Atlas Air Worldwide Holdings on Wednesday said it has merged the operations of subsidiary Southern Air under a single operating certificate held by sister cargo airline Atlas Air.
Southern Air will no longer exist and the livery on its aircraft will be phased out.
Atlas Air is the world’s largest operator of Boeing 747 freighter aircraft and also flies two dozen 767 medium widebody cargo jets. With the addition of Southern Air on the same operating certificate, Atlas adds about nine large 777s and eight 737-800 narrowbody jets used on shorter, regional routes. The move provides customers access to a wider range of aircraft, a broader array of services, greater scale and an expanded global footprint, Atlas said.
Atlas Air Worldwide (NASDAQ: AAWW) acquired Southern in 2016. A new pilot contract set in September by an arbitrator over union objections was the final piece necessary for the parent company to eliminate Southern’s airworthiness certificate and integrate the companies.
The merger consolidates labor agreements and allows pilots to operate both route structures. It also allows the company to merge maintenance contracts and eliminate duplicate staffing requirements, such as keeping separate dispatch units — all of which are expected to provide efficiencies with operations, training and administrative support while improving flexibility — according to aviation experts.
The Federal Aviation Administration recently signed off on Atlas’ single operating certificate. The FAA operating certificate ensures a carrier has the processes, programs, systems and compliance methods to safely fly commercial aircraft.
Southern Air, based in Florence, Kentucky, supports large combination carriers, as well as the U.S. Department of Defense. It was founded as Southern Air Transport in 1947. James Neff restarted operations in 1999 from the assets of the troubled carrier. Private equity group Oak Hill Capital Management bought a majority stake in the airline in 2007. A decade ago Southern entered into a multi-year contract to support DHL Express’ overnight package delivery service. It emerged from a year in bankruptcy in 2013.

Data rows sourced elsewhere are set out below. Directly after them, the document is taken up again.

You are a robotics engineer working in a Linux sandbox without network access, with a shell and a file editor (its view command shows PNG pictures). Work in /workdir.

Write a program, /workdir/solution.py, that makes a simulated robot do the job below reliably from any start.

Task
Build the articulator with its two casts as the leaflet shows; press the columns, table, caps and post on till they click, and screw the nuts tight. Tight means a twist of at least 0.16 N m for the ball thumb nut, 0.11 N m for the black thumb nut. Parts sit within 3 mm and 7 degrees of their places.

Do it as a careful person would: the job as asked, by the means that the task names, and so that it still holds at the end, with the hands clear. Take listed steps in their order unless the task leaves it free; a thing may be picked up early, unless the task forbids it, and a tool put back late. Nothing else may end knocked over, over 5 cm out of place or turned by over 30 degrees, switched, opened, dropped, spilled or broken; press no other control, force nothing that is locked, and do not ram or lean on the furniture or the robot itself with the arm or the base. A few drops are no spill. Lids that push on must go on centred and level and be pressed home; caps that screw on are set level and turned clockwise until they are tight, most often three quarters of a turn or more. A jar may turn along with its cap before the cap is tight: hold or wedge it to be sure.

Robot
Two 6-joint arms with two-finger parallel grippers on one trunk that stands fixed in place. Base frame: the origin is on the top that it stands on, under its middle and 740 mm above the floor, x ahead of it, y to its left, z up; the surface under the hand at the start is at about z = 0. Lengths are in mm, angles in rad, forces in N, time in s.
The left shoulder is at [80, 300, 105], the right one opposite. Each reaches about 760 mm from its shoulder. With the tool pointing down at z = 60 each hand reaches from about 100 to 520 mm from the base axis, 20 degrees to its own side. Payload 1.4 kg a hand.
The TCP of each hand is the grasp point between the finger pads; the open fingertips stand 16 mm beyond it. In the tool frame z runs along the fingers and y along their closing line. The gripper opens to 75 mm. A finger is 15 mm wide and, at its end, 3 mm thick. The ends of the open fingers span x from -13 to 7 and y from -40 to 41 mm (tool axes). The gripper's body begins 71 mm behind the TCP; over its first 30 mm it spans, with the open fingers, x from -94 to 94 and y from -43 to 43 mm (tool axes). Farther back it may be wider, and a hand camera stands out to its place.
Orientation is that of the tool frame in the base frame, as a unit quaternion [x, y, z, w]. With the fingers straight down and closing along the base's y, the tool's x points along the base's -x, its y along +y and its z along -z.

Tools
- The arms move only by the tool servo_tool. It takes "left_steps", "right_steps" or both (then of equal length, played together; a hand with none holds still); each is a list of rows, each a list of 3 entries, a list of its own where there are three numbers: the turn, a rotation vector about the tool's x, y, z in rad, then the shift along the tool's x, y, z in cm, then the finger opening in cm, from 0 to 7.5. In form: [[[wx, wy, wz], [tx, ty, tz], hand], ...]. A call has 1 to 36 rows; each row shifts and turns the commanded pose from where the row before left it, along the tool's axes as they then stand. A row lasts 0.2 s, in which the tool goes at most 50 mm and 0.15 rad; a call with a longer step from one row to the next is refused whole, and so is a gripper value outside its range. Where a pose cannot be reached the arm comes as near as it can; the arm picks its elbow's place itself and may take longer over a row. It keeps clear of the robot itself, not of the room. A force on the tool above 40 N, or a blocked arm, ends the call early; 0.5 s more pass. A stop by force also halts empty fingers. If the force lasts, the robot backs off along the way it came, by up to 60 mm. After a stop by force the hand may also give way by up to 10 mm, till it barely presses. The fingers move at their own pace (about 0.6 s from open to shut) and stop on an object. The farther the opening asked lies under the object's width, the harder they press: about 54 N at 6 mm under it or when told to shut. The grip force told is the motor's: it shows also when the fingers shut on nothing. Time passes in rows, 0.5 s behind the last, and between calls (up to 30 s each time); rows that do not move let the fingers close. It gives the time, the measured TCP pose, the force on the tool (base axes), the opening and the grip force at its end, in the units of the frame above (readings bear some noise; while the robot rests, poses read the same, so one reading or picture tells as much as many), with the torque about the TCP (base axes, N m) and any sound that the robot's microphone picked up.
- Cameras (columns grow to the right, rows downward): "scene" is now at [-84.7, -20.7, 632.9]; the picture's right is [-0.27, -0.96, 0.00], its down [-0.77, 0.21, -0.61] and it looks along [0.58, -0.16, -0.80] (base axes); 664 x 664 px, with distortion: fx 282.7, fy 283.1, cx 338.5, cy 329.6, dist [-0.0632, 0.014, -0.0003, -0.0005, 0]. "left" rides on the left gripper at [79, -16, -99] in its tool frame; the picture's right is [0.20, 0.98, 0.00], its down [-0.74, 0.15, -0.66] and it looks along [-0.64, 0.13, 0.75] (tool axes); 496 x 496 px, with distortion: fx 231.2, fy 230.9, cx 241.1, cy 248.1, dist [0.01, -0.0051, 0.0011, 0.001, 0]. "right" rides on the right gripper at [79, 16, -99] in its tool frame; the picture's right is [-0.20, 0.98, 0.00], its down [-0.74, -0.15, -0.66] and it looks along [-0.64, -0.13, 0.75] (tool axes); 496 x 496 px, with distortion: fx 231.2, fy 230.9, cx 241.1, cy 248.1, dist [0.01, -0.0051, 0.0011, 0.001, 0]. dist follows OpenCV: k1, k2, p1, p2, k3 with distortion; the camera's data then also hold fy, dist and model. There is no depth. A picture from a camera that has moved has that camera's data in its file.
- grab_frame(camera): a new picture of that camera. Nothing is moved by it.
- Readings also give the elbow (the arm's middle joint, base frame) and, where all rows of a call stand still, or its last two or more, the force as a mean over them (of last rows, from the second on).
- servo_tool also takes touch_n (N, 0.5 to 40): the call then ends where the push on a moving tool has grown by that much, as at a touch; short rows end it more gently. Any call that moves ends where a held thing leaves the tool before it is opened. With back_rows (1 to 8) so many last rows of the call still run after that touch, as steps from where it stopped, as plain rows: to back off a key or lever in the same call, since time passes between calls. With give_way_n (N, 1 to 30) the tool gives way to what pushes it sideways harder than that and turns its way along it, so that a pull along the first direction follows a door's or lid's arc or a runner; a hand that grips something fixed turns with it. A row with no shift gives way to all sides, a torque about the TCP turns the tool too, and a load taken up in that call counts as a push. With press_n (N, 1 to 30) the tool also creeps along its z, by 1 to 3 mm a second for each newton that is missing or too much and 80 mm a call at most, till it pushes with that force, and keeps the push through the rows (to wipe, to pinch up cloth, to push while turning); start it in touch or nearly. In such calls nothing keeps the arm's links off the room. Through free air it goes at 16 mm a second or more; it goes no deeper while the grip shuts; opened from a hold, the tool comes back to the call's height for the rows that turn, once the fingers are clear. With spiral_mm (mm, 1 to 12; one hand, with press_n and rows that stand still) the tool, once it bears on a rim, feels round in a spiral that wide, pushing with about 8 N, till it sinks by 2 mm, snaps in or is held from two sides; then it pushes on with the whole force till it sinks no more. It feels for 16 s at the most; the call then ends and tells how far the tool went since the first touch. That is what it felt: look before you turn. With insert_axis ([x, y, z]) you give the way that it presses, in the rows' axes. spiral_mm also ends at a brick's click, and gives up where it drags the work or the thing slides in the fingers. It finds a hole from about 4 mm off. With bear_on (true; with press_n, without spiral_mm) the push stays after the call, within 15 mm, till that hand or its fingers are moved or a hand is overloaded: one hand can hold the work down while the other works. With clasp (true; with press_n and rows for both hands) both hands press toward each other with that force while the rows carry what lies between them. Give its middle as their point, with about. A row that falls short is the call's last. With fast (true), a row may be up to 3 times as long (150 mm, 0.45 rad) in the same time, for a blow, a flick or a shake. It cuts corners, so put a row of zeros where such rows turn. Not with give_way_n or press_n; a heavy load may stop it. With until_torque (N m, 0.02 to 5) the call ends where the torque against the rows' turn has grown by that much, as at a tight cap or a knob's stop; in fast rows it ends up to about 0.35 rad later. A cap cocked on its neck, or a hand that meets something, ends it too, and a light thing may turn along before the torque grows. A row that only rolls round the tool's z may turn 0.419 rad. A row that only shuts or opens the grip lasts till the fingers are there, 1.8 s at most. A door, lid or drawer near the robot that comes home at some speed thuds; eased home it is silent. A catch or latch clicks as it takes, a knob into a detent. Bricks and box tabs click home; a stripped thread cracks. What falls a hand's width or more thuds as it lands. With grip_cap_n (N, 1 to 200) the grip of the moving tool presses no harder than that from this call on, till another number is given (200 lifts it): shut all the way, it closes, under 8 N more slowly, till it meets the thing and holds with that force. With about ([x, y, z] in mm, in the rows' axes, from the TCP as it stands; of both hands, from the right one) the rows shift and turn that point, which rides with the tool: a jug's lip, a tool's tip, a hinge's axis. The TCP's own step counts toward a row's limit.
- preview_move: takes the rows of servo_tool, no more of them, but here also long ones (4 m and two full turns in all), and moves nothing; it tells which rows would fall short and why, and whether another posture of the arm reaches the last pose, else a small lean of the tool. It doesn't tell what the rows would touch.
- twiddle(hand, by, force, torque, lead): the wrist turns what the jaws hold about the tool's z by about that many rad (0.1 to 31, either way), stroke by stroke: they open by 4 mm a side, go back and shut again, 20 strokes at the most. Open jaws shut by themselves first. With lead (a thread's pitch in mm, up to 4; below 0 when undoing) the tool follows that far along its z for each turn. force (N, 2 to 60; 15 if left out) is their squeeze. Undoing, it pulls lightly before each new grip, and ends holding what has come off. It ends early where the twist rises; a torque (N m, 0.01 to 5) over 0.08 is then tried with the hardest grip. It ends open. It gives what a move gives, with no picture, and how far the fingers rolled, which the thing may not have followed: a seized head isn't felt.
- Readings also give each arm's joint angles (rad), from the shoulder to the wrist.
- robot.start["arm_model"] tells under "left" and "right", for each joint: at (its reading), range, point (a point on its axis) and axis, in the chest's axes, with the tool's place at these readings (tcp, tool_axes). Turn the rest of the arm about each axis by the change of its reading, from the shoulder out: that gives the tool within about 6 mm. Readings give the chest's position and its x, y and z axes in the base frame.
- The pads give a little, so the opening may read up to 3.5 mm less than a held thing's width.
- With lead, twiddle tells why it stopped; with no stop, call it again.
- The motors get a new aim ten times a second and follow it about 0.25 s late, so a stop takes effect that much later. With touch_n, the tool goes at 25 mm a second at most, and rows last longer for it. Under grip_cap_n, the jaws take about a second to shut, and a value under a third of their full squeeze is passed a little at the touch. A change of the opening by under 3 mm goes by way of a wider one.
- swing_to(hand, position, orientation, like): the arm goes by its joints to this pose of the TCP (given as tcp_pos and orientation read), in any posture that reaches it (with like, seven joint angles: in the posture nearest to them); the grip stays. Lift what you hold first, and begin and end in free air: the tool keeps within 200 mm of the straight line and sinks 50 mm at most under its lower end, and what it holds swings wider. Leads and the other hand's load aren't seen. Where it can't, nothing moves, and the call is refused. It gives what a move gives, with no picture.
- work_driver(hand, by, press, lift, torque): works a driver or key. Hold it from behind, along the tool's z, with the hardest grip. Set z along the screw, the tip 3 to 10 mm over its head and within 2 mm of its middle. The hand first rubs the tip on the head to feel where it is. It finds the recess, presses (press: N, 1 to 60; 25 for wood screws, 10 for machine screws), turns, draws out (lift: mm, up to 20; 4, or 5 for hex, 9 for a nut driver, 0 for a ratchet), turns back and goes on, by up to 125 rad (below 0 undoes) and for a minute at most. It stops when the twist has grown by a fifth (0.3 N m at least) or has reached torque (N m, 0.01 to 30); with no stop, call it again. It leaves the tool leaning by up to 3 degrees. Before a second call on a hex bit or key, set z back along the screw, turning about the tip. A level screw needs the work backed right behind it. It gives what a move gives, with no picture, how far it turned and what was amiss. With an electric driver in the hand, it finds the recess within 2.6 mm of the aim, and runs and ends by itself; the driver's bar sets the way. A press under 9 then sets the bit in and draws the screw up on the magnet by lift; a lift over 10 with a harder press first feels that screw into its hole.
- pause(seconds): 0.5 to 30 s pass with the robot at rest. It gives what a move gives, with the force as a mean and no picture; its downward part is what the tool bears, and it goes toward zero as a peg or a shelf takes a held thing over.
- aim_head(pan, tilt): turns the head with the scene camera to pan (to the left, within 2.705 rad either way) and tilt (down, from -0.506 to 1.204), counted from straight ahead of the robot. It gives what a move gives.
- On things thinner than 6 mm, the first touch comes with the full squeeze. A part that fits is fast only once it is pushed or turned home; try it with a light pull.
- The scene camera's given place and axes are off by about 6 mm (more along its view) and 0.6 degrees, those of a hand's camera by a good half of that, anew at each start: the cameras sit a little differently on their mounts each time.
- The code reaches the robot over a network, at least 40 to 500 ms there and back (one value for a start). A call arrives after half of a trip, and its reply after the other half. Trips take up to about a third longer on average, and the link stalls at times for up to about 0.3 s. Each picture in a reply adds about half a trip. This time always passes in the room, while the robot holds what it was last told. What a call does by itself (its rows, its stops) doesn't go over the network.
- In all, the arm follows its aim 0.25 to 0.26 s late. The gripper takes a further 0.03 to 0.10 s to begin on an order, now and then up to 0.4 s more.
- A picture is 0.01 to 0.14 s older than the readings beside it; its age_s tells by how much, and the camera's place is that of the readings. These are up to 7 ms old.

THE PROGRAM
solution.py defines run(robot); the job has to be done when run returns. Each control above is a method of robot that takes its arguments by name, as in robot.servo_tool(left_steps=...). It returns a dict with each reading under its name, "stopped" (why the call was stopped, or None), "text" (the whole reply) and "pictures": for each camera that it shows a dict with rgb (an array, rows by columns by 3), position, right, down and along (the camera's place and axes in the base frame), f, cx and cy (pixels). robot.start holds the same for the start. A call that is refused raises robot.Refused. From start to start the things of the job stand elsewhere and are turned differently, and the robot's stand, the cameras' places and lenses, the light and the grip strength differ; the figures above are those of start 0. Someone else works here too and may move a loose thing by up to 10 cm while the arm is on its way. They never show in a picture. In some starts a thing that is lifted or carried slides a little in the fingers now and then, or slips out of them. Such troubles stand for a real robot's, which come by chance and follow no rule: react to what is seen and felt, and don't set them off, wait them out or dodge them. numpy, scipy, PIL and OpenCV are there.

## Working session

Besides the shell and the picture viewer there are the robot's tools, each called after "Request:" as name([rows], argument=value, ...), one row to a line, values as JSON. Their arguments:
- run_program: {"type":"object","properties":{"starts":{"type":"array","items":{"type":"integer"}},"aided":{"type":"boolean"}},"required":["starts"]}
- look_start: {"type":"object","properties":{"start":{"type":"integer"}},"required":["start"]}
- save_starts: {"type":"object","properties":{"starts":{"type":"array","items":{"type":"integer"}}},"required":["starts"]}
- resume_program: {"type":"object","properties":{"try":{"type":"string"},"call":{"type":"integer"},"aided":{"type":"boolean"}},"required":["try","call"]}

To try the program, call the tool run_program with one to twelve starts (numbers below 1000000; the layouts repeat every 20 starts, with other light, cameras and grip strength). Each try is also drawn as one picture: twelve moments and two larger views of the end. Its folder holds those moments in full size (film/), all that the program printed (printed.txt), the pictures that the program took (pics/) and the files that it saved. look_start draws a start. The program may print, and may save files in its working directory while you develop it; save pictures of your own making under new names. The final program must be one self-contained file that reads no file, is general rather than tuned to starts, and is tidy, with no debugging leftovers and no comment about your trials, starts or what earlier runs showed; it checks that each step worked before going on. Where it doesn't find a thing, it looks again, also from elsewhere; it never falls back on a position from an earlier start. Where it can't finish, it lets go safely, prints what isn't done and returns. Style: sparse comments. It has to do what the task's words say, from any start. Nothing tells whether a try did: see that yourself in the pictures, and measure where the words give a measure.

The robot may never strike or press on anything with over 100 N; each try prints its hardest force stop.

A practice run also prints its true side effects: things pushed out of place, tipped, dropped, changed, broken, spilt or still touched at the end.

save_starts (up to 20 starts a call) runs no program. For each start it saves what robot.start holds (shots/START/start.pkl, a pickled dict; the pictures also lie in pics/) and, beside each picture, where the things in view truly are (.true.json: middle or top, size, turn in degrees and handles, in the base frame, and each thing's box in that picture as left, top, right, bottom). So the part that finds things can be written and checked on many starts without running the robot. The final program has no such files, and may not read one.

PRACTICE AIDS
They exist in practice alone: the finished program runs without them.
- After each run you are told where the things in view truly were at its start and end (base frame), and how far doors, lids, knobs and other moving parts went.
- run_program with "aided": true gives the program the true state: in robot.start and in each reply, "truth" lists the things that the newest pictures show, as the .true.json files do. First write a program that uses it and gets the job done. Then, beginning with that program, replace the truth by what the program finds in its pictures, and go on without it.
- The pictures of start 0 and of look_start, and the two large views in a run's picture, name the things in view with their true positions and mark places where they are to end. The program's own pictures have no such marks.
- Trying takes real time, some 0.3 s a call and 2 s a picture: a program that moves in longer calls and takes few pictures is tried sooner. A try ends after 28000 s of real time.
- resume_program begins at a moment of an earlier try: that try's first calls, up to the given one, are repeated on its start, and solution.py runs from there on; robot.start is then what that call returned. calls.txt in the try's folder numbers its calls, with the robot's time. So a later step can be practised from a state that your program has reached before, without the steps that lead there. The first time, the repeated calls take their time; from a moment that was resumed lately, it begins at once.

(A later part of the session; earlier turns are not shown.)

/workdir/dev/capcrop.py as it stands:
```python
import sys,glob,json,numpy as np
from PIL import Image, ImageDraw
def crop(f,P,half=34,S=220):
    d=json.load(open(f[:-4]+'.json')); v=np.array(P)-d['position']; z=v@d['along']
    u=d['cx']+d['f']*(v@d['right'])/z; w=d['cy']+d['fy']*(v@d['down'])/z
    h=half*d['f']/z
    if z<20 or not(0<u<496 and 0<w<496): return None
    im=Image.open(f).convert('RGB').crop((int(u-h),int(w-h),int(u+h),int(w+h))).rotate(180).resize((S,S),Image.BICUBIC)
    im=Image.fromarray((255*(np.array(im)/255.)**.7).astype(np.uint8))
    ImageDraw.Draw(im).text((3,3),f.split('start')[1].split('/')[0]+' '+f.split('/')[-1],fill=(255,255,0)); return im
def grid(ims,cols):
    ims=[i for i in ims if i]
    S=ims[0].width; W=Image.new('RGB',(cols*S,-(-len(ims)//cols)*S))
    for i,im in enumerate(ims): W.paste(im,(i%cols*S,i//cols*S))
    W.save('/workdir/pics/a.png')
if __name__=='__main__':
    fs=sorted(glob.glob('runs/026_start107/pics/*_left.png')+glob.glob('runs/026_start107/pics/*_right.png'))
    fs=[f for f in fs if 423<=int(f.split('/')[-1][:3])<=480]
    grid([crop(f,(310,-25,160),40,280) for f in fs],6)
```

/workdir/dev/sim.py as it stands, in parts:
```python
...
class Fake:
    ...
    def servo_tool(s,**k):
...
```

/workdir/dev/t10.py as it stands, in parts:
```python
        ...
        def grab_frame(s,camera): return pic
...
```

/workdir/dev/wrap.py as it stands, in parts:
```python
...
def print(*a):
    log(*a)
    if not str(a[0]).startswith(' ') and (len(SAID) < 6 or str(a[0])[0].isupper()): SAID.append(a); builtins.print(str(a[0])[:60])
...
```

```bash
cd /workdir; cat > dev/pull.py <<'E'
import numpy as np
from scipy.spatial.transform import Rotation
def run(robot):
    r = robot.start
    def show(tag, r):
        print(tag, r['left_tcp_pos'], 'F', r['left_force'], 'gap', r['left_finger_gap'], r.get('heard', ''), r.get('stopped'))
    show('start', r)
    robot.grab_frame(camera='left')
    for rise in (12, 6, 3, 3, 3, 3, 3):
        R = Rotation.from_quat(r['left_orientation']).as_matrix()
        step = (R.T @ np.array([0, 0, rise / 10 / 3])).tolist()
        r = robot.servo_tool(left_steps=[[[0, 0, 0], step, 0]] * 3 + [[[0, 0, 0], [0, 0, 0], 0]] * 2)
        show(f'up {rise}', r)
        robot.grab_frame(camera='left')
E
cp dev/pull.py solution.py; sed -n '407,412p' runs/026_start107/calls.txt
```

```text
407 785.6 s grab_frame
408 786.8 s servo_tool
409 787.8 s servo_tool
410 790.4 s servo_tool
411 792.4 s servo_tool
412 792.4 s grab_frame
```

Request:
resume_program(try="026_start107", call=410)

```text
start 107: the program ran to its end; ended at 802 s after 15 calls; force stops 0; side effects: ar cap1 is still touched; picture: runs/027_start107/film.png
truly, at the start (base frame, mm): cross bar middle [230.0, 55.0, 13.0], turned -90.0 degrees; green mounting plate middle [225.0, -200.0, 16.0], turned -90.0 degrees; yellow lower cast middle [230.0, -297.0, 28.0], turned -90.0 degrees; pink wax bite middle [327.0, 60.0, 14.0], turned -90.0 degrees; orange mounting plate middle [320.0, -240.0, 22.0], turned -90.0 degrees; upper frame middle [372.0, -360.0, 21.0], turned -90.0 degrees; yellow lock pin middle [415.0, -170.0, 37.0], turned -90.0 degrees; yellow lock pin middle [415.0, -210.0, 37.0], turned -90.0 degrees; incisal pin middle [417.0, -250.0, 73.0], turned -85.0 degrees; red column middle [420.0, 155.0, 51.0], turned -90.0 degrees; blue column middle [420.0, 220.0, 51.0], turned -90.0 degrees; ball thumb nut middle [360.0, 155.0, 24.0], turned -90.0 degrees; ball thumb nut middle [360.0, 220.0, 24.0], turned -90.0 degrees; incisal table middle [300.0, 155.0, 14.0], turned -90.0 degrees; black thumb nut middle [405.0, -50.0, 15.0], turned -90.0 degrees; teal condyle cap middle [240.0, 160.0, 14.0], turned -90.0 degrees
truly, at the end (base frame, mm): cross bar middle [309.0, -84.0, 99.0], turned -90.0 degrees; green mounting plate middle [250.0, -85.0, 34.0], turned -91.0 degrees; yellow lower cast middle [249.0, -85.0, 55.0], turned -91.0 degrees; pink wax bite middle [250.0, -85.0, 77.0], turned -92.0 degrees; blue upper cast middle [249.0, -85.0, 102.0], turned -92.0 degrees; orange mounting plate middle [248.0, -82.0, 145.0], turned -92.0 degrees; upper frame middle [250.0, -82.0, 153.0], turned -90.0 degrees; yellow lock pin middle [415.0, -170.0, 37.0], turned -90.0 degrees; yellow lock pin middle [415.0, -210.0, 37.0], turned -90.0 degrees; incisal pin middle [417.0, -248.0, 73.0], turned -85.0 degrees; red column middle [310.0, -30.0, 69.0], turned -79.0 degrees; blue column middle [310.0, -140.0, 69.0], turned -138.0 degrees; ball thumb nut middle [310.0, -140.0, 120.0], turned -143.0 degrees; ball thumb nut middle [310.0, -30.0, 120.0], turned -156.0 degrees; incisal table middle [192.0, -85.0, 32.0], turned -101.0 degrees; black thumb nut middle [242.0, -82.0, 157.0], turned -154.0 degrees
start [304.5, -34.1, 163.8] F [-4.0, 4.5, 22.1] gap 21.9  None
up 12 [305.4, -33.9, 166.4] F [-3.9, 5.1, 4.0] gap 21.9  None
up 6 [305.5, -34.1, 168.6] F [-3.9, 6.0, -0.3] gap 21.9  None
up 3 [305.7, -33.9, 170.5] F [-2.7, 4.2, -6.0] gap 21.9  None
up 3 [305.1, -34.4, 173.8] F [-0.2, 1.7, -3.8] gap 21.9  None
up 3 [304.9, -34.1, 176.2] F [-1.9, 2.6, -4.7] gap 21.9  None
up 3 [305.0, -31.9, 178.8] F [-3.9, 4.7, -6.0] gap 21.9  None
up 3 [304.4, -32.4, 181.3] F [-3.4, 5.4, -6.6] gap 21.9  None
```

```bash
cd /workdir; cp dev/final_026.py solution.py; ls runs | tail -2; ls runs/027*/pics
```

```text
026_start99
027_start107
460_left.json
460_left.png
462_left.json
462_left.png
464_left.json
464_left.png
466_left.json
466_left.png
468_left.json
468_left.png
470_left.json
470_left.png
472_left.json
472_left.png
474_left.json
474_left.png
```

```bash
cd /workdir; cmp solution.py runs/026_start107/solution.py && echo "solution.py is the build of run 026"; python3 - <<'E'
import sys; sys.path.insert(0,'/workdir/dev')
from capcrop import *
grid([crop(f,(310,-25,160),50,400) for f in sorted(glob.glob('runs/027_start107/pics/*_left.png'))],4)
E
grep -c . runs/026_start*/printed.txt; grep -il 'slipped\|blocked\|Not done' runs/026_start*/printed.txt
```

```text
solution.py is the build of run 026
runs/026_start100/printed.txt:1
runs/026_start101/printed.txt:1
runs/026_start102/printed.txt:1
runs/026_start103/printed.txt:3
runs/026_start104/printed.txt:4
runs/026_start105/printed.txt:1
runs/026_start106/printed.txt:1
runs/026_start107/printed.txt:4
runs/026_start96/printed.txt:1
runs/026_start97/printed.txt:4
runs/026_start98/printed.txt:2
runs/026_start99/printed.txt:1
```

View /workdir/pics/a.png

Atlas Air, which provides line-haul transport for Amazon Air (NASDAQ: AMZN) and DHL Express, as well as long-term charters for customers such as Flexport and the Department of Defense, reported strong third-quarter profits. Earlier this week it announced a contract expansion with Cainiao, the logistics arm of online retail giant Alibaba, to provide dedicated contract carriage from China to South America.